Users are engaging three times more with video and voice calling on the matrimony platform, while the average duration per-call has increased two-folds as the coronavirus pandemic has forced people to stay indoors and practice social distancing.

Almost half the respondents (44 per cent) agreed that their first ideal video call meeting would be a heart-to-heart conversation about the things that truly matter, while 29 per cent said a “light chat over coffee” is the best for a first virtual date. People also showed preference for watching a movie or a series together, playing online games, and even chilling over dinner and drinks virtually.
“Social-distancing has resulted in numerous consumer behavioral changes, and the process of finding a soulmate is being taken over by virtual meet-ups. The platform has witnessed a 60 per cent hike in the number of voice and video calls in this lockdown period (as compared to the 11-week prior average),” Rohan Mathur, Business Head at, said.
He added that 52 per cent of the survey respondents confirmed that they will continue to meet prospective partners over video calls even in a post coronavirus world, indicating a new-normal for online matrimony portals.
Post lockdown, the total time spent by users on voice and video calls has increased three times.

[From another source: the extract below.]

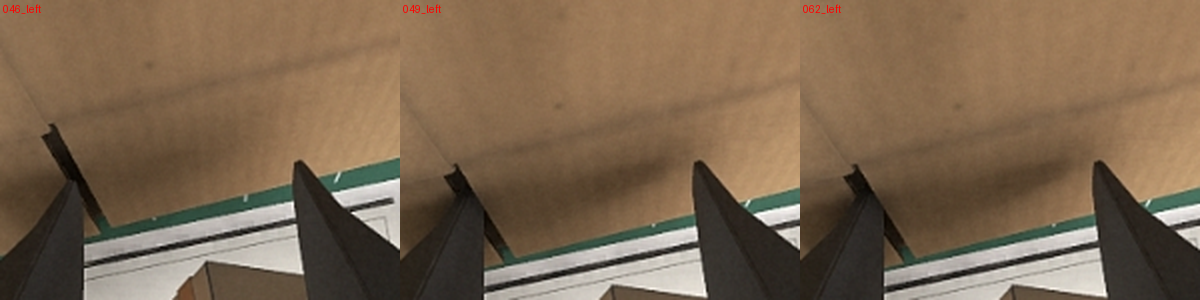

The survey found video calling with a prospect is more about quality conversations than visual appearances on camera. About 33 per cent respondents said they pen down conversational cues as a key preparation, whereas 18 per cent respondents said they make sure they look camera-ready when asked about how they prepare themselves for a video call with their prospective match.

While meeting for the first time with their prospective partner over a video call, 47 per cent respondents said they focus on discussions while 28 per cent said they notice the aesthetics – how the prospect carries himself/herself and how they look and speak.
The survey found half the respondents saying they would like to upload a video on their profiles to bring out their personalities.